What engineering receives
When a validated requirement syncs to Jira, the whole anatomy travels. The task and its journey become the Epic; each step becomes a Story. Title maps to summary, description to description, status flows through a mapping table with Jira's workflow mirrored back read-only. The Epic description carries the journey's contract: the user story, the trigger, the preconditions, the exit state, and any constraints linked at the journey level.

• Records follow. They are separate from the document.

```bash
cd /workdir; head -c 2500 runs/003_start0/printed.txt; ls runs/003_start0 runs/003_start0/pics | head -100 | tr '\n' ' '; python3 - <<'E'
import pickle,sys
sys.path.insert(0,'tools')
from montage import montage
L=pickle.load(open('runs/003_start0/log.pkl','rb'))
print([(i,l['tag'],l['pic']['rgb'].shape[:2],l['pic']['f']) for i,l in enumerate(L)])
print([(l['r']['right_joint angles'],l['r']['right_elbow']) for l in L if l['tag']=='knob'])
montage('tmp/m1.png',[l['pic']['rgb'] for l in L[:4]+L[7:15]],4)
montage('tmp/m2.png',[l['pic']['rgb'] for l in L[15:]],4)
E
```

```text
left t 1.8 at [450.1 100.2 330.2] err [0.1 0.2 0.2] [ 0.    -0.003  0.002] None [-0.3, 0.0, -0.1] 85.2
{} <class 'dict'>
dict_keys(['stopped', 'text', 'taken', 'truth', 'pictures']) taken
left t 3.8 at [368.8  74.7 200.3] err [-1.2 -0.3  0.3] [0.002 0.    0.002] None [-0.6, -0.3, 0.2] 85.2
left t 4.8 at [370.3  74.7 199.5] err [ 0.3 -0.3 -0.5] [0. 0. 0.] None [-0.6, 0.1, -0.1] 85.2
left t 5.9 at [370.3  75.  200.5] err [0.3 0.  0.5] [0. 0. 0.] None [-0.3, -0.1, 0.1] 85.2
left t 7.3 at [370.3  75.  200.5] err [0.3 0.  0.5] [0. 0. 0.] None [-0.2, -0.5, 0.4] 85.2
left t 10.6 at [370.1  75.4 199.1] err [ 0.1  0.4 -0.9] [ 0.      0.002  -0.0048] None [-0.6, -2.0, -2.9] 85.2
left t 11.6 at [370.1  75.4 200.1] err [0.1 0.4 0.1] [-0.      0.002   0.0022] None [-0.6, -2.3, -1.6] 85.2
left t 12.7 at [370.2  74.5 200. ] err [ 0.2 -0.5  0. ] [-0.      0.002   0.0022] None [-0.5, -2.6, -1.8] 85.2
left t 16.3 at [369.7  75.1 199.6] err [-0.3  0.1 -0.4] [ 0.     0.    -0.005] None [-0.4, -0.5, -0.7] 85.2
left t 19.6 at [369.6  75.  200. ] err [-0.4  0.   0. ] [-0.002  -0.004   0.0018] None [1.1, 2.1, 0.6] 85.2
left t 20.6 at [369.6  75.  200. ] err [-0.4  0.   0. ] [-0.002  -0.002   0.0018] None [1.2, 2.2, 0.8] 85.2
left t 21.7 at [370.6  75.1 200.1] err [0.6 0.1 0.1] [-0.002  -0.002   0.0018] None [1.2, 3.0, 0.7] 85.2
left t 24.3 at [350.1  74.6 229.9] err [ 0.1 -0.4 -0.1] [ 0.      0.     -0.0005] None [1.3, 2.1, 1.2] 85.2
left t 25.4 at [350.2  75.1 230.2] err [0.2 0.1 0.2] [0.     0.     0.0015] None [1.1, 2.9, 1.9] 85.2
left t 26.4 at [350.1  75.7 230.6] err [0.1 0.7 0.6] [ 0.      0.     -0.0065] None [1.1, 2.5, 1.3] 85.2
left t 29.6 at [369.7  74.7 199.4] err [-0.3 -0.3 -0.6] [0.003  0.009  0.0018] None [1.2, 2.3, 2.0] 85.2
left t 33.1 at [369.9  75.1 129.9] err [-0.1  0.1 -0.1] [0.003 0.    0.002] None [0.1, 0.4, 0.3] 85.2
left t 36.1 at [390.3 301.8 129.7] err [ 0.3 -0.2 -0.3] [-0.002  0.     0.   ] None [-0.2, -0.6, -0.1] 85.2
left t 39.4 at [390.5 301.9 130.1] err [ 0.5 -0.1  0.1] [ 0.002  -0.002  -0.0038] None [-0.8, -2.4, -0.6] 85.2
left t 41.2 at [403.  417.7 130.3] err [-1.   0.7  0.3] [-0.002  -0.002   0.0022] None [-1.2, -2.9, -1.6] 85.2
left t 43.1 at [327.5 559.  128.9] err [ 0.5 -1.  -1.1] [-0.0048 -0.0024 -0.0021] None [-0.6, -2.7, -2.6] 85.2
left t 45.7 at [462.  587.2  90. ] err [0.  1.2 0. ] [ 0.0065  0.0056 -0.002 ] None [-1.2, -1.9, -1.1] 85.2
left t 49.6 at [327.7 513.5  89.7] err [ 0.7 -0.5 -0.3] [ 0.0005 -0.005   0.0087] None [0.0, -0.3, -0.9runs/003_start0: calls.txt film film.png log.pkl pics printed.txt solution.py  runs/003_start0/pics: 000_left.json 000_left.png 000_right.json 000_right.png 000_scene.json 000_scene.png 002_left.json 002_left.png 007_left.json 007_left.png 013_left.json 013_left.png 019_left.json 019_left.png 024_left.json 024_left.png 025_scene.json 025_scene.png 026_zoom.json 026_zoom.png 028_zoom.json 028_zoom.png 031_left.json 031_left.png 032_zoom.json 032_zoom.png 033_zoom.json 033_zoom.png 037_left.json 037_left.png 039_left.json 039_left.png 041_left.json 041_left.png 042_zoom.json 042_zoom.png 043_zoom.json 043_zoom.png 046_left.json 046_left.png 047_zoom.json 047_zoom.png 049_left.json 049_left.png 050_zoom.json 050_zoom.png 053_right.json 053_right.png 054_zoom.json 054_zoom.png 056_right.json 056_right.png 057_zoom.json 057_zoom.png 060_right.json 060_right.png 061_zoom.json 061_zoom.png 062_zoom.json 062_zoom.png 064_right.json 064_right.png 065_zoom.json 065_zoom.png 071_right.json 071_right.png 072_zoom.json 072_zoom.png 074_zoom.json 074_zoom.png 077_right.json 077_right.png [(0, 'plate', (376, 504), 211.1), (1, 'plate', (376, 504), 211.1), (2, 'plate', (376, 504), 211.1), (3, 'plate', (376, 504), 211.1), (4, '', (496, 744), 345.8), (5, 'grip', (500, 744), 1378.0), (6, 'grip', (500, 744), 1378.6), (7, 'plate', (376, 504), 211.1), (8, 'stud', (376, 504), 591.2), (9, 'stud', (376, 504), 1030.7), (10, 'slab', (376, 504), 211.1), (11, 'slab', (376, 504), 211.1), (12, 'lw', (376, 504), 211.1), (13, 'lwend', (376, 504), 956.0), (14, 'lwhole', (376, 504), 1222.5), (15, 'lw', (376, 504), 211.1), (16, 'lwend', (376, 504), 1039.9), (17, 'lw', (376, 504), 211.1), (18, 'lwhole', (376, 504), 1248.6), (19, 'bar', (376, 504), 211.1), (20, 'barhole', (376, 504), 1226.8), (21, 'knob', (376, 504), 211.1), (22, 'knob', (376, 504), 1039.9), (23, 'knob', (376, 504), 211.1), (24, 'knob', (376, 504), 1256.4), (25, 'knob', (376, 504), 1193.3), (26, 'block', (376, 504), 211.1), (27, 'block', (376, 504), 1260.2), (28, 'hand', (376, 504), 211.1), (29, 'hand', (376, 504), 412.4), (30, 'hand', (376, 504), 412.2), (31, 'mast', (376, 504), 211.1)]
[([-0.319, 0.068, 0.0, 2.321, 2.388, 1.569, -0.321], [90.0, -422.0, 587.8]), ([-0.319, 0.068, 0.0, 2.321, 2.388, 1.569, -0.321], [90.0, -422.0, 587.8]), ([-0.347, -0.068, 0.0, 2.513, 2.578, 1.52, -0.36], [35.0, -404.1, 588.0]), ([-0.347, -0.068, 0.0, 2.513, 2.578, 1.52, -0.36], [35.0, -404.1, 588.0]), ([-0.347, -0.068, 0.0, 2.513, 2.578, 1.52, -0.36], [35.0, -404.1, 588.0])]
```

A requirement does not contain everything it depends on. Entity models, architecture decisions, and cross-cutting business rules live in their own documents, and the requirement points at them through its reference fields. The completeness test is not whether the requirement holds it all, but whether everything it depends on is reachable from it: in THREADS PM through Links, in Jira through the references carried on the Epic. And one rule keeps the handoff honest: THREADS PM owns requirement content, Jira owns delivery workflow. When a constraint changes, the source changes first and the Epic is re-pushed.
Engineering, in other words, does not receive a draft to interpret. They receive a claim that has been tested, with the evidence attached.
The readiness test
Before a requirement crosses to engineering, it must answer five questions without you in the room: who is it for, why does it exist, when does it begin, what does done look like, and why now. And it must pass one condition the questions cannot capture: it has been tested. Someone has walked the journey, watched the prototype, challenged the claim, and the requirement standing at the end is the refined version, not the first draft.
Generating the first draft is now the easy part, and it will keep getting easier. The value of the product manager is in the proving.